Yeah, that's me not finding the nose.


I too read it as noise. This happens to me very often these days , don't know if it's part of some cognitive decline :P

EDIT: Another such HN headline misreading was when I read "The contribution of Cheese to western civilization" as "The contribution of Chinese to western civilization" .


Probably part of the brain going 'wait, that doesn't make much sense, let's look for a word that would fit better in context and looks similar.'

I wonder if it is related to optical illusions.


Nope, I did "virtual noise, huh? Interesting. Wait, wasn't there an article the other day that added a nose to get rid of motion sickness as well? Hmm, does it actually say noise? Nope :/"


I'm not sure that is different. The perception part is still filling in what fits based on context. It takes your consciousness to tell the perception 'read again while suppressing spellcheck'.

Have you ever read the paragraph where every word is misspelled but people tend to be able to read with very little reduction in speed?


I guess you're right. I have, yep, it was pretty surprising!
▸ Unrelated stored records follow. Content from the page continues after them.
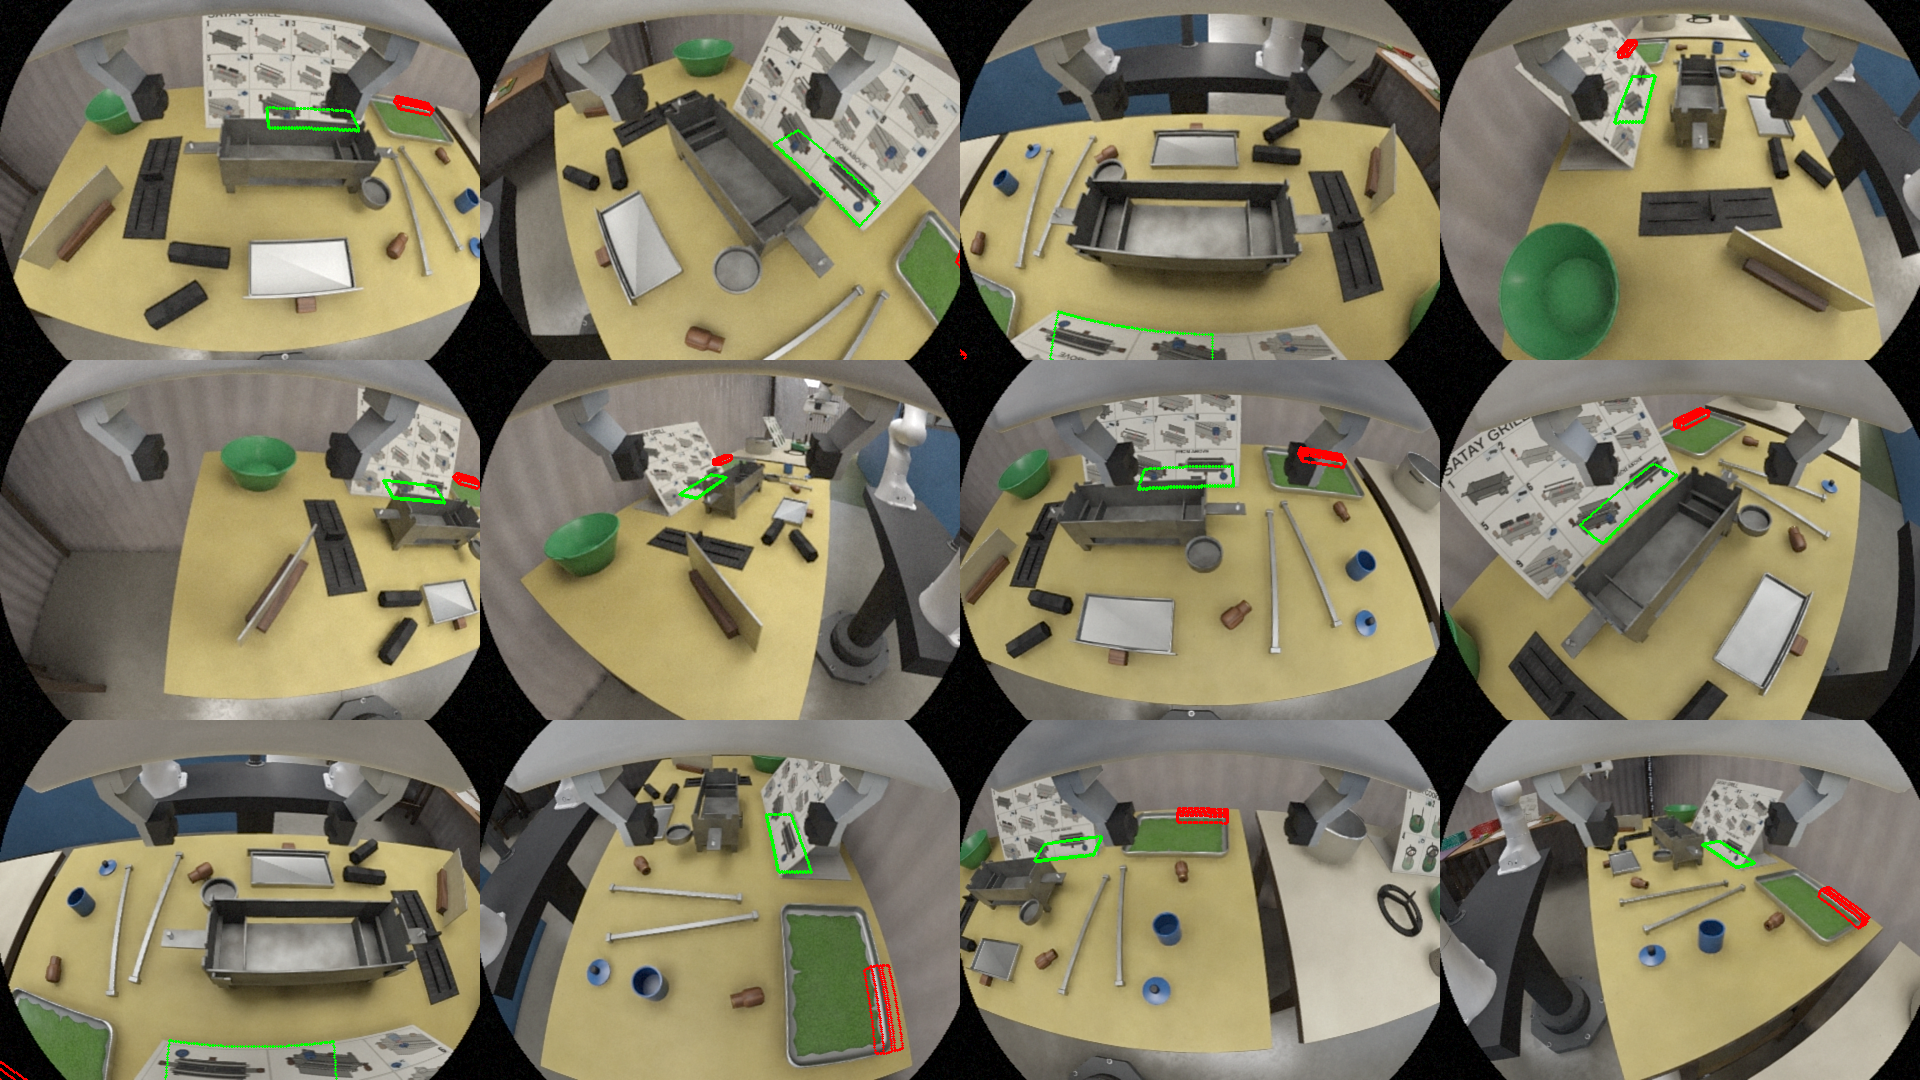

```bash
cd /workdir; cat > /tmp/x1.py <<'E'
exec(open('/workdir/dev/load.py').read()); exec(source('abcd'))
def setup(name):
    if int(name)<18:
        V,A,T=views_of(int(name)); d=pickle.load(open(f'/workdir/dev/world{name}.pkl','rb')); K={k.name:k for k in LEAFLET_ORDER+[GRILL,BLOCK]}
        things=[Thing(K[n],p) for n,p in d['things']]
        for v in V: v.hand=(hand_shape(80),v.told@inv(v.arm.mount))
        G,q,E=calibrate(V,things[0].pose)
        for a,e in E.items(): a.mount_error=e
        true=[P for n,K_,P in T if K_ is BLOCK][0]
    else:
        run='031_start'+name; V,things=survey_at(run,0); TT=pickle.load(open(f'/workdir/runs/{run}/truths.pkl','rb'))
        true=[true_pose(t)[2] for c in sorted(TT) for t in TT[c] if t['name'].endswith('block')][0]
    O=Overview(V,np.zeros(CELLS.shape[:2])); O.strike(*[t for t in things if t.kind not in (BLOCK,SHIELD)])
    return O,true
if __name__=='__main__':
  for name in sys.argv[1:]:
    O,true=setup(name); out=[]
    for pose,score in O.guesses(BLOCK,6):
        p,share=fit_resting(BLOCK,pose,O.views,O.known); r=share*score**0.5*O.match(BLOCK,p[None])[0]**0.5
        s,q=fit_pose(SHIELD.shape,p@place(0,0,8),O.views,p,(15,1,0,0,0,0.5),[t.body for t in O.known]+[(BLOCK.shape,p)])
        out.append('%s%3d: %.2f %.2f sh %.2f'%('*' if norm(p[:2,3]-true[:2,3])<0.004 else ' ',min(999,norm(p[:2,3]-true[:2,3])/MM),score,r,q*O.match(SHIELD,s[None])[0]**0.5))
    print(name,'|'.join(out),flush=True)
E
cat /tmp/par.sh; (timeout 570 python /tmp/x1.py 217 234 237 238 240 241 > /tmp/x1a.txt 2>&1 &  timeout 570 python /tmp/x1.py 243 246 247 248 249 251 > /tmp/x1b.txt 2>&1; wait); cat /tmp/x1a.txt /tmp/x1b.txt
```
The mind takes many shortcuts when it reads. It's easy to read "digital nose" as "digital noise" since that's the more common phrase. This is little like how you can read words with their mddile lettres mispacled.


I had the exact same experience, only with one added bonus thought: "OK, so I don't see any noise. Middle of the image... Maybe they consider this weird shape to be noise for some reason? Hmmm, what is it anyway?" :)


I read the title to the the post here on HN. Then I read your comment, every bit of it, *except to the last line, when it finally hit me I was probably misreading the text and it said nose, not noise. This is all on top of me having had the same problem a week or two when this was reported here then. It's crazy how much of reading is whole word pattern recognition using context, and how weird it can get when it fails.


When I was scanning the headlines quickly on the front page I thought it was "noise" at first too - then I noticed the definite particle "a", felt that phrase seemed unusual ("a virtual noise"?) and saw "nose" when I focused.

I wonder if it's partly due to the proportional font... nose and noise look pretty distinct in a monospaced font because of the length difference.


Most of us are seeing the phrase "digital nose" for the first time.

Easy mix-up, everyone read it as "digital noise" and thought to themselves, "grainy screen? noise as in randomness of the input timing? that doesn't sound helpful."


+1 I swear I read it 3 times.


I thought I was alone on that...


Right there with you. ;-)


Hopefully I'm not too late to weigh in on this one but I've experienced this personally for years.

I am a person that experiences motion sickness from most 3D environments if on a sufficiently large screen. The effect became noticeable once frame rates passed a certain level in the early 2000's and after that I was unable to play most FPS games.

Despite this I loved the Need for Speed franchise. Hot Pursuit on the PS3 ate up a lot of my free time. :) I could only use the game in one visual mode though... "Hood view", where the hood of the car remains visible at the bottom of the screen. That provided my brain with a fixed reference point and as a result I could spend hours in there.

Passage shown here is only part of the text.